Mbeki depicts, sans polemics, the disaster of Zimbabwe, then asks: Why the blind eye turned by the governments of other southern African states? In part, “fear of the emergence of more democratic political forces in Zimbabwe that might threaten the status quo of southern Africa’s established political elites”. It was “the spectre of new, well-organised, cosmopolitan and vocal constituencies no longer interested in the politics of race but in the accountability of governance (that) struck fear into the hearts of these elites and explains their solidarity with Zanu PF and Mugabe”.
This spectre of accountability helps explain the rejection by the ANC of changes to South Africa’s electoral system. Ask yourself: Who is my Member of Parliament? No name, no accountability, no need for change. Simple, really.
Numerous issues are considered. For example, the question of unification, whether regional or continental (mercifully, would-be Brother Leader Muammar Gaddafi doesn’t get a look-in here). Must — as is frequently argued — borders and sovereignty be abolished to eliminate barriers to growth? Mbeki’s answer: “Electrolux, Volvo, Saab, Nestlé, Philips, Unilever, Royal Dutch/Shell, Carling, Interbrew, Heineken, AAB, Ericsson, Nokia, Norsk Hydro, Roche, Maersk, UBS, ABN-AMRO” are but a few of the world-class companies developed, he reminds us, “long before European integration became a reality”. It isn’t the size of the population that matters, “rather it is its skills pool and its control over its economic and social policies that, in the final analysis, determine the level of industrialisation”. Alarming reading, one might think. In a logical society this should serve as a wake-up call. But will it?
Let us not hold our breaths. There are many in power or leeching on its fringes who will be perfectly happy as South Africa de-industrialises, as our doctors and engineers flee, as our skilled farmers trek, as our entrepreneurs relocate, in short, as our “brains” drain. With less and less to redistribute, our new elites will remain consumers, not producers, unless we change radically.
For Mbeki’s suggestions as to how we change, I strongly suggest you read his book. As is customary, on the cover the author is depicted in words that must at least have been approved by him. His political path, his business and academic interests are summarised. But first, he is described as “a journalist, private business entrepreneur and political commentator”.
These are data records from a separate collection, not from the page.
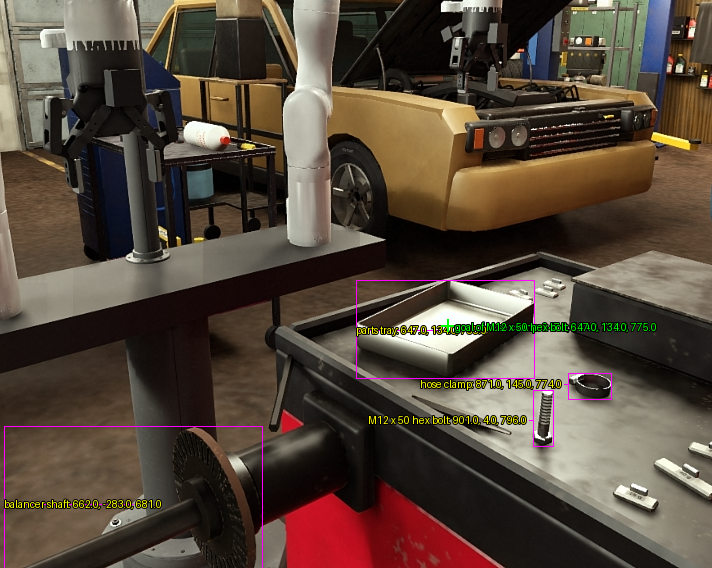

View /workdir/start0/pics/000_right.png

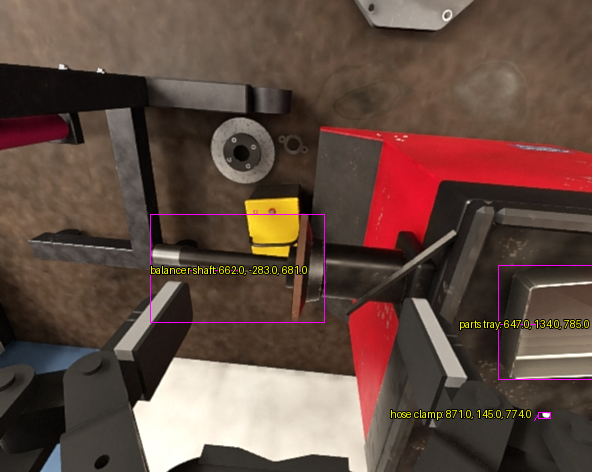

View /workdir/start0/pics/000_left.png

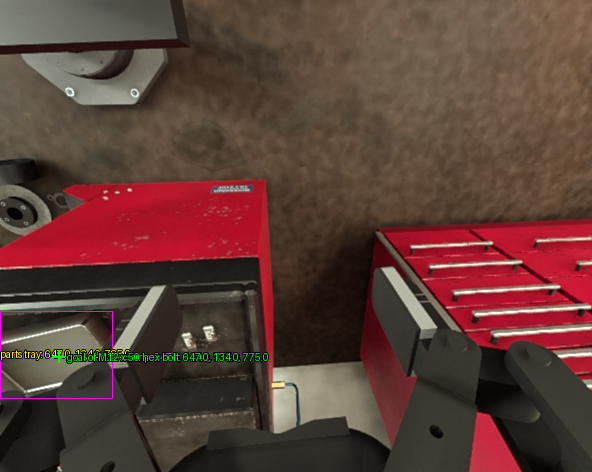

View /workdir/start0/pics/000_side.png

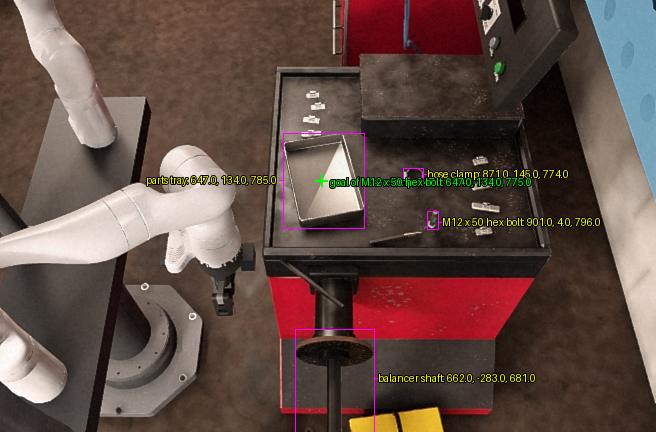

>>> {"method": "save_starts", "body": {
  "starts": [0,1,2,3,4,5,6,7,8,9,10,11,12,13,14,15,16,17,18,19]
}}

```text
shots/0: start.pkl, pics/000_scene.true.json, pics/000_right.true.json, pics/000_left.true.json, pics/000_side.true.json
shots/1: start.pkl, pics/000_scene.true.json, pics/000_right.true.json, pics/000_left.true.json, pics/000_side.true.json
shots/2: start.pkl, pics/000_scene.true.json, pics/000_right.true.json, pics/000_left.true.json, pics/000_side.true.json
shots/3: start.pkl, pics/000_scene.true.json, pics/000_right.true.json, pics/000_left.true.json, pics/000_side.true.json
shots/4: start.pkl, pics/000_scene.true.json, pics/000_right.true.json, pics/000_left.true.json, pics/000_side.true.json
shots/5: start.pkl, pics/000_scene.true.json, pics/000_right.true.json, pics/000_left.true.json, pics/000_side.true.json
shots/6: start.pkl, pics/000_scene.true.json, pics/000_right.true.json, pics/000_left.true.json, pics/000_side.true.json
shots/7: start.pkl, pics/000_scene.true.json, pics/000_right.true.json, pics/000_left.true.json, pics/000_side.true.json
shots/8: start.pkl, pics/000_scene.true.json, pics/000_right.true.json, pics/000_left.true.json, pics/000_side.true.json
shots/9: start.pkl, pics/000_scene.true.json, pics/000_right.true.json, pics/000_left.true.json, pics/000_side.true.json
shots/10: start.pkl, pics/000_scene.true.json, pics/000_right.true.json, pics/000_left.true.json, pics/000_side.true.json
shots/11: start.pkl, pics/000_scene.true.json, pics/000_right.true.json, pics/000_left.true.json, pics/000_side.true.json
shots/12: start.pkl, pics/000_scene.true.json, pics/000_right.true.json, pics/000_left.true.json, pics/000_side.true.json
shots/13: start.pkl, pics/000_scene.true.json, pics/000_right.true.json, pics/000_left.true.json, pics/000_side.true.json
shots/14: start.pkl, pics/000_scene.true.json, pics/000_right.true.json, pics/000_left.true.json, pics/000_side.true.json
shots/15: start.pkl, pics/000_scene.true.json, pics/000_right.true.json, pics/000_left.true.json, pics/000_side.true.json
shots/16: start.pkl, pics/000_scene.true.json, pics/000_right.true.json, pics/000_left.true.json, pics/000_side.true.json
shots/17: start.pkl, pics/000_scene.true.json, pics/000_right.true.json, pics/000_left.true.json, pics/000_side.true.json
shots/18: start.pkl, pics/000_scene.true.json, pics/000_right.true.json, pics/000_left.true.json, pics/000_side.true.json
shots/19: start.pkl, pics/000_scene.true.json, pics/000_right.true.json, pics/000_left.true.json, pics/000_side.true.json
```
Interesting that he should accept — even claim — the label of journalist, at a time when this occupation is more undervalued, and more under pressure, than ever. It suggests that he sees himself in the primary role of journalism: speaking truth to power while informing citizens about what is being done in their name. This task requires, above all, a keen ethical sense and the ability to clarify complex issues and happenings, while explaining them fairly and accurately. Moeletsi Mbeki has most certainly done this in Architects of Poverty, between whose covers clarity reigns supreme. One need not agree with everything, but one can understand all: an accolade of which any journalist might be proud. This small book deserves a wide readership.